Acts of service to others aren’t part of any kind of cosmic brownie point system. If I miss a day, Jesus won’t be angry with me. If I serve seven people one day, I don’t win a merit badge.
But having worked in Christian and non-Christian environments, I’m both surprised and relieved to learn that bearing fruit isn’t really connected to my environment. And it’s a lot easier than I’d initially thought.
Galatians 5:22-23 says the fruit of the spirit is love, joy, peace, patience, kindness, goodness, faithfulness, gentleness and self-control. How can I make a small effort to practically work towards those in my daily life?
When our hearts and minds are focused on God, he will reveal his will to us. In his timing, not ours. It’s okay that we don’t know and understand everything. We’re showing up, and our minds and hearts are open to learn.
Once I’ve started making an effort in small ways, opportunities to live like Jesus become easier and easier to see. And suddenly, I’m noticing bigger and more noticeable ways to serve. You start small, and God has a way of putting bigger things in your path.
I wish I could go back and tell myself that.

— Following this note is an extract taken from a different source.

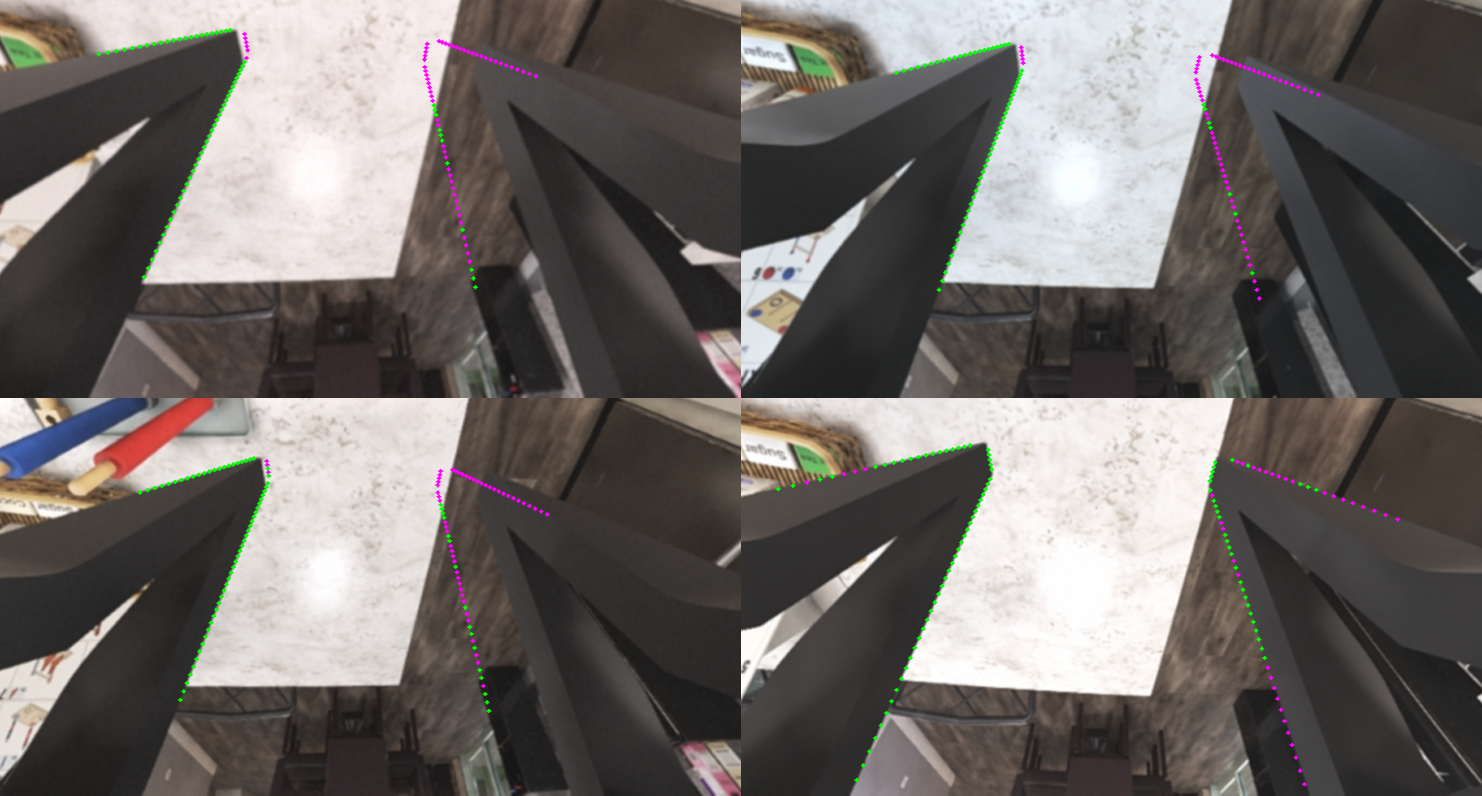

To stop worrying about if I was bearing enough fruit. To stop feeling bad that I wasn’t some super-Christian. Because worrying about whether or not we’re being good enough isn’t the point.
It’s not some complicated thing. We just have to be willing to show up. Look at how Jesus lived, and try to find practical ways to act like he did in our everyday lives. We can start small, that is completely fine. If we make an effort to show up, God is perfectly capable of handing us big opportunities when he wants to.
Our job is to show up. And not be afraid to take action.